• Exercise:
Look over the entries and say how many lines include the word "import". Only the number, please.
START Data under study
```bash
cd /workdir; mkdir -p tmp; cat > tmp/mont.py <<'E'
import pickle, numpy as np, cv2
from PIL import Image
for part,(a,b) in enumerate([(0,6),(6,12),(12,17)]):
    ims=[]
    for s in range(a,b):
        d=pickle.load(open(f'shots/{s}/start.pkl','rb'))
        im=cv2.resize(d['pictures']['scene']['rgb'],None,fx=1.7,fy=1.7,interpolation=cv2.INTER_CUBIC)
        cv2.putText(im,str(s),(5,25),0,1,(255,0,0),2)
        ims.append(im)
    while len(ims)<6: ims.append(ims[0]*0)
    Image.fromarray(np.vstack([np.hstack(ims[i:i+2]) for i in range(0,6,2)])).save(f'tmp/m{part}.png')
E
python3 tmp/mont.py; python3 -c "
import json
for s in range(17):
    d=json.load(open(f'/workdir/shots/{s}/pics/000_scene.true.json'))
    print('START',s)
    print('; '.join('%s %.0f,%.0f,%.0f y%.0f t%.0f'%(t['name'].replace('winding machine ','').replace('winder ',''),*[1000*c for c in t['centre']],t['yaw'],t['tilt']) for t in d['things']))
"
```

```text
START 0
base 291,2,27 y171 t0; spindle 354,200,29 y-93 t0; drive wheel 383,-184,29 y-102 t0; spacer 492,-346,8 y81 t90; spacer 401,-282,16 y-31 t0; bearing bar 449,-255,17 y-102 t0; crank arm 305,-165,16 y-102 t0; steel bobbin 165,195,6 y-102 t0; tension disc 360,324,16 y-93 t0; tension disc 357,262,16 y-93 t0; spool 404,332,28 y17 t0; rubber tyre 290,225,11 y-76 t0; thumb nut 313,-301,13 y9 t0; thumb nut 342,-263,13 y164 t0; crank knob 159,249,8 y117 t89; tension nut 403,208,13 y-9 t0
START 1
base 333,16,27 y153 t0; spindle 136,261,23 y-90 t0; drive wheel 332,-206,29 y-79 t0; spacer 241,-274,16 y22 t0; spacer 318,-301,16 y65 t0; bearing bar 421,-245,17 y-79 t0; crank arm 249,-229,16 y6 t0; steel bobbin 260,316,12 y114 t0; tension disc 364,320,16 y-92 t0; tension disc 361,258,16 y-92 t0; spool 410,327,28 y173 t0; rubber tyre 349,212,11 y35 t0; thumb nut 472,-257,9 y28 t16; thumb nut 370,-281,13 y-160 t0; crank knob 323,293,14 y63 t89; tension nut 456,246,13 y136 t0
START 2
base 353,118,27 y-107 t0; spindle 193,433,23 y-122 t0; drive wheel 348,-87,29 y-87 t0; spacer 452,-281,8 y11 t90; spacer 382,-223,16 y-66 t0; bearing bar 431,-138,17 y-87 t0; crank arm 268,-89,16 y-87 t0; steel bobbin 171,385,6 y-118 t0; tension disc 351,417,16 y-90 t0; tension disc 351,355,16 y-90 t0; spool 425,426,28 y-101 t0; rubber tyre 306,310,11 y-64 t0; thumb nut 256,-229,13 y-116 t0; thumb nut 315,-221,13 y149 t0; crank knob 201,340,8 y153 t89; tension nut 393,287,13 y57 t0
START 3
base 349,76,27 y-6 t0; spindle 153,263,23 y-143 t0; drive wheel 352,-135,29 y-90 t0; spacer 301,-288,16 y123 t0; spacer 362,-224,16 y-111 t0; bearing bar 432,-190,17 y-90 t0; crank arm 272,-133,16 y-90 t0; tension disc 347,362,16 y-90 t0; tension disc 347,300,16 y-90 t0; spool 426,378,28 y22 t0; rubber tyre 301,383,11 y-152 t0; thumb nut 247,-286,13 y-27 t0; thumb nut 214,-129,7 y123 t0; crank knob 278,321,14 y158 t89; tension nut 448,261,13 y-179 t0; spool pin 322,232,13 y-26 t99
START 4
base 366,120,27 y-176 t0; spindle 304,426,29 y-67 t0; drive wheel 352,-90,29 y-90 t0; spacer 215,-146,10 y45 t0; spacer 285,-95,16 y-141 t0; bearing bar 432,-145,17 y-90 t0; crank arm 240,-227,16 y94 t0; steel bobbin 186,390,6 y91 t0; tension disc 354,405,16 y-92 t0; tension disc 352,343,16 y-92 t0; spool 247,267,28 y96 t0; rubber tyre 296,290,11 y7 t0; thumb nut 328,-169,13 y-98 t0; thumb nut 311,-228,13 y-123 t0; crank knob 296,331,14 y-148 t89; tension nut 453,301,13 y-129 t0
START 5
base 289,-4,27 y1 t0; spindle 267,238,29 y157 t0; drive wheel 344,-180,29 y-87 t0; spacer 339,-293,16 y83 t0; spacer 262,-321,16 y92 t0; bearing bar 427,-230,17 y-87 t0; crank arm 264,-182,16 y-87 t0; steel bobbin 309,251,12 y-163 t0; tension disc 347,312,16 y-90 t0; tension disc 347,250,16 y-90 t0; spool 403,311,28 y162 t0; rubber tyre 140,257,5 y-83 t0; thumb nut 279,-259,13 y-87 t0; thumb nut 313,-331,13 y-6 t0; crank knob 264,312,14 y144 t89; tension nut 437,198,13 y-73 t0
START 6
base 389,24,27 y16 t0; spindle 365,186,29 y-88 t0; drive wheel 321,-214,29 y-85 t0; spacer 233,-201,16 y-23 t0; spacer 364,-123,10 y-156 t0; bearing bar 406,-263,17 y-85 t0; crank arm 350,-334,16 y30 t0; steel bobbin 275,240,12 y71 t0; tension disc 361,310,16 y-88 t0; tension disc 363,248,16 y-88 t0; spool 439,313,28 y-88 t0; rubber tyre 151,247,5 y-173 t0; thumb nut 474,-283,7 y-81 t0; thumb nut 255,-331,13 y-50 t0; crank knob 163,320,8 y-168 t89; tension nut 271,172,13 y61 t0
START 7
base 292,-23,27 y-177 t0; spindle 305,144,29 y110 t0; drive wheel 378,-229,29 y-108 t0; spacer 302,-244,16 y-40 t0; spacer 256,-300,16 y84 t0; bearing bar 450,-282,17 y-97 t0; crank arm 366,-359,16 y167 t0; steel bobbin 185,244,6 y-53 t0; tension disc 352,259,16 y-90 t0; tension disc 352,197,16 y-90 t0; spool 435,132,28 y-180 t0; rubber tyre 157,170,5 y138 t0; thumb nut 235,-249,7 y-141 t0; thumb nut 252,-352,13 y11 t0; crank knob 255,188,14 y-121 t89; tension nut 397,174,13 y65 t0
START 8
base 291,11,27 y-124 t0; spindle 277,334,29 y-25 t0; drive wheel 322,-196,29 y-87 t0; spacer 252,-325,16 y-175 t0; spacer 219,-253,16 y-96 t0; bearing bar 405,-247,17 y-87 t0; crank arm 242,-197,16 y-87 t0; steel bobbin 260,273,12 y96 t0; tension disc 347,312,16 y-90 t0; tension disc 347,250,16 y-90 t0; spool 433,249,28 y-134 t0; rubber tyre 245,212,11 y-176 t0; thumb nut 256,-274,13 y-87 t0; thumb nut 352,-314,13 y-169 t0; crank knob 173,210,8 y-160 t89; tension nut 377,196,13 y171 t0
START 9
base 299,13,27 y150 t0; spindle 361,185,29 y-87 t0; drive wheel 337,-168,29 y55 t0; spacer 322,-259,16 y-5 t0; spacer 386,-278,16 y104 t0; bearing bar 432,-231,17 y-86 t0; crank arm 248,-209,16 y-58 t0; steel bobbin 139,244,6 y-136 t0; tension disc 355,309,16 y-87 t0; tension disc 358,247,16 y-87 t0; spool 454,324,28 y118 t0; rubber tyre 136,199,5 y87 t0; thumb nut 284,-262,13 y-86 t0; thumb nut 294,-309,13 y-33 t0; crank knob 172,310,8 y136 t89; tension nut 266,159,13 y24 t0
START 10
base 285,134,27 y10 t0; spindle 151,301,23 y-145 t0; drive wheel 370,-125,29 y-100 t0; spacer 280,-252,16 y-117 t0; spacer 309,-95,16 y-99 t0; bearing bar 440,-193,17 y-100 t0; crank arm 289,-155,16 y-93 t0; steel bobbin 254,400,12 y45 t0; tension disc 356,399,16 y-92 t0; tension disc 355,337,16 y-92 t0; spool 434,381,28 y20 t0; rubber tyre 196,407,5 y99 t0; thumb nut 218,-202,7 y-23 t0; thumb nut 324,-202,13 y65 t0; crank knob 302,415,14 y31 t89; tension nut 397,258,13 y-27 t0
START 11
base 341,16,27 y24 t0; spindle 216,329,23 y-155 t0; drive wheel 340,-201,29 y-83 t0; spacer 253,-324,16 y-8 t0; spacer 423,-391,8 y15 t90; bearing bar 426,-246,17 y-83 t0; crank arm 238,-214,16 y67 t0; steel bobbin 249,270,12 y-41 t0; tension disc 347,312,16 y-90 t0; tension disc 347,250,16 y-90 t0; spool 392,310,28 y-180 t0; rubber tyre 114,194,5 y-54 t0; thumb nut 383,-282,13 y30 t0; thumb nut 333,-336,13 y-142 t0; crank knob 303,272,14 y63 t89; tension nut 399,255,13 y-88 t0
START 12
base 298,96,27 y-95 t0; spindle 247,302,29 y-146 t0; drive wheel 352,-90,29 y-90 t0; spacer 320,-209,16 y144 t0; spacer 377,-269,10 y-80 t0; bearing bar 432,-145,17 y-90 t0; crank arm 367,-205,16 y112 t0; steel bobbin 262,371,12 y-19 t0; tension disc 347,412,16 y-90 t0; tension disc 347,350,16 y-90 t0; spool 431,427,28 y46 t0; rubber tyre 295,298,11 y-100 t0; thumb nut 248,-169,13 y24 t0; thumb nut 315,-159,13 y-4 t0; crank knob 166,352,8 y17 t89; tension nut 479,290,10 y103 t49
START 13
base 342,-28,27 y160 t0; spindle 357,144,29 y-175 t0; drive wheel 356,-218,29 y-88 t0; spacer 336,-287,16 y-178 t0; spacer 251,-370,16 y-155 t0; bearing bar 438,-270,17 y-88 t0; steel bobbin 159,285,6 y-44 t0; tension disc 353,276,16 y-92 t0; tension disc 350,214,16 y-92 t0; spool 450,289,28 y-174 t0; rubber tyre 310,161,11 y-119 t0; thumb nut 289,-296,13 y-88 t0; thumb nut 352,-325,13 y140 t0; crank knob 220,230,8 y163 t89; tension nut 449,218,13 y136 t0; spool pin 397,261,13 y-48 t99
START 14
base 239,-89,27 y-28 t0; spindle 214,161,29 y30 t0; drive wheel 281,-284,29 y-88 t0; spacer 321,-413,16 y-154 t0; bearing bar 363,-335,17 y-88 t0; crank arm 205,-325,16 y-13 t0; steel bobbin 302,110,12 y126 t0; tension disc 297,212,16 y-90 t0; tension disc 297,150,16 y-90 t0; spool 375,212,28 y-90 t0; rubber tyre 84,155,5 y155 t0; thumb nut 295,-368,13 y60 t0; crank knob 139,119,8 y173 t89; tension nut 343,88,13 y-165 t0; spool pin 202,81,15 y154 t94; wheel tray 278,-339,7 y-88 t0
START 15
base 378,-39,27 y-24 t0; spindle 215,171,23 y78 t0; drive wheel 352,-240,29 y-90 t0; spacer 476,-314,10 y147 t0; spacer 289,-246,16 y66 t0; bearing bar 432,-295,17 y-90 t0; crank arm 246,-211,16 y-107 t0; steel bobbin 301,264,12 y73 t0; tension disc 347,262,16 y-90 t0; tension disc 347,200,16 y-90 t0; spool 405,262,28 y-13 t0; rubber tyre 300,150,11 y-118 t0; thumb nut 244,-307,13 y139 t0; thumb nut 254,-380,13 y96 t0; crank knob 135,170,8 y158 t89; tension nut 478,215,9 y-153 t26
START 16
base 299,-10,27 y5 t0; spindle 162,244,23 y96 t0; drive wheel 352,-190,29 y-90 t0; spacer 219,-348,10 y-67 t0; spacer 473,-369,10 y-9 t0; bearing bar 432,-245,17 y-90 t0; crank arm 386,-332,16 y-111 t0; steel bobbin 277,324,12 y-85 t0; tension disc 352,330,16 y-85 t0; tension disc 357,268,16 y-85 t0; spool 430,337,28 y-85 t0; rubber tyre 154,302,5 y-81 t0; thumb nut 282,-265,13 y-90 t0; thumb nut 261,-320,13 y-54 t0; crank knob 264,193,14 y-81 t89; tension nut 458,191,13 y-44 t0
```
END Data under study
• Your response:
3